KA Les producteurs agricoles ne produisent pas simplement de la nourriture. Ce sont aussi des conservateurs de la terre, de l'eau, de l'environnement, du milieu rural. Et la vie agricole n'est pas quelque chose qu'on peut importer ou exporter. Il y a une spécificité agricole, que les gens souhaitent conserver. Mais je ne comprends pas qu'on dise que l'agriculture n'est pas un secteur comme les autres. Certains croient qu'il faut fermer le marché et les frontières. Est-ce que ça signifie qu'on ne peut ni importer ni exporter des produits? C'est ce que je veux éviter. Les agriculteurs doivent pouvoir accéder à un marché sur lequel ils peuvent être compétitifs, et importer les semences, les fertilisants, le pétrole dont ils ont besoin. Aucun pays dans le monde n'est complètement indépendant de tout. Par exemple, si vous mettez un grand mur autour du Canada, est-ce que ce sera mieux ou pire? Il est évident que la situation sera beaucoup moins bonne que si le Canada utilise ses forces et ses ressources pour répondre au marché.



Professeur émérite à AgroParisTech et auteur de l'ouvrage La fracture agricole & alimentaire mondiale, Marcel Mazoyer nous fait part de son point de vue sur la gestion de l'offre et sur les conséquences du laisser-aller – « au plus fort la poche » – dans les échanges agricoles mondiaux.

Le Coopérateur agricole Quel est votre point de vue sur la gestion de l'offre?
Marcel Mazoyer La gestion de l'offre, c'est régulariser les prix et s'assurer que les producteurs touchent des revenus suffisants pour continuer d'investir, de progresser, de gagner leur vie… Pour que ce ne soit pas la crise tout le temps. C'est toujours la crise avec le marché.

CA C'est la loi de l'offre et de la demande…
MM C'est très efficace, la loi de l'offre et de la demande, ça vous sélectionne en permanence les plus compétitifs et ça vous fait crever en permanence les moins compétitifs. Le seul problème, c'est : qu'est-ce que vous faites de ceux qui crèvent? Si vous êtes dans une période où vous créez assez d'emplois pour leur faire gagner leur vie, etc., ce n'est pas dramatique. Mais dans une période où ce petit jeu de fous vous a déjà fabriqué 10 % de chômeurs dans les pays développés et 20 à 30 % dans les pays en développement, vous vous rendez bien compte que ça n'a pas de sens. Et ils ne veulent rien comprendre, à l'OCDE. En 1970, je bossais pour l'OCDE, j'étais au bureau d'études.

CA Vous étiez le mouton noir, à l'époque?
MM Non, pas du tout.
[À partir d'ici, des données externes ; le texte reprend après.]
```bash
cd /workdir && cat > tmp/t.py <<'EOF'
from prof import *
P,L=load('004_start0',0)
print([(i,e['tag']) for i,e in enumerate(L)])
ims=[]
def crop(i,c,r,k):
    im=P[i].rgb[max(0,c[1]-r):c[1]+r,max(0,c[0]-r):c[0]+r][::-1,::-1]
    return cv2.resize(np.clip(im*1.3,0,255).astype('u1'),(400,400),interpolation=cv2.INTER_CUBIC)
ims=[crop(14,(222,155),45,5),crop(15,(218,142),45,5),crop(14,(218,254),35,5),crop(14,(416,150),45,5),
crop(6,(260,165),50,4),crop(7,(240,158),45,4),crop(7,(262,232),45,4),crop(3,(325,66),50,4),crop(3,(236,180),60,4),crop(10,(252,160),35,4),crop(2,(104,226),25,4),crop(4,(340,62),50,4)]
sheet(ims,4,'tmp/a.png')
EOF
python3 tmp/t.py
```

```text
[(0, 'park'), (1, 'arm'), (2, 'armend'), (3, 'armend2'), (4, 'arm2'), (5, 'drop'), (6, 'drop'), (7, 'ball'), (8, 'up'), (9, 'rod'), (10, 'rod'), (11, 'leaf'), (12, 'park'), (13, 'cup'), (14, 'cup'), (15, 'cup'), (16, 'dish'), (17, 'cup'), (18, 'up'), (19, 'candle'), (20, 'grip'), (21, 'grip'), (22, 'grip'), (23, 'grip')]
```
Quelqu'un qui se serait amené et qui aurait proposé de faire du libre-échange agricole mondial ou encore que le développement agricole, dans les pays développés, pût se passer d'une politique de prix et de structure – que ce soit la vôtre ou la nôtre – à l'OCDE, on l'aurait traité de fou, on ne l'aurait jamais embauché. De toute façon, ça ne venait à l'idée de personne. On a commencé à parler de libre-échange avec les plans d'ajustement structurel des années 1980, ainsi qu'avec le cycle d'Uruguay et les accords de Marrakech. Alors qu'aujourd'hui, à l'OCDE, on n'embaucherait pas quelqu'un qui dirait : « Le libre-échange agricole, c'est de la connerie. » S'il dit ça, il perd son poste. À l'OCDE, le libre-échange agricole, c'est le consensus interne, même si ce n'est pas forcément l'idée de tous ceux qui travaillent pour cette organisation.

CA La crise alimentaire et agricole contemporaine a des conséquences graves. Que proposez-vous?
MM Dans le monde, trois milliards de pauvres se privent plus ou moins de nourriture. Deux milliards souffrent de maladies nutritionnelles, 950 millions souffrent de sous-alimentation chronique et 9 millions en meurent chaque année. De ces pauvres et sous-alimentés, 70 % sont des ruraux. Les 30 % restants sont des ruraux ayant quitté la campagne pour la ville. La population agricole mondiale s'élève à 2,7 milliards de personnes. Un milliard d'entre elles travaillent uniquement avec des outils manuels et cultivent moins d'un hectare. L'offre et la demande, ça fonctionne. C'est très désagréable, mais ça fonctionne. Ce qu'il faut, c'est soutenir les agricultures les plus marginales du monde, car les bas prix affament. Il faut réduire les écarts. Il faut des politiques de développement des agricultures paysannes.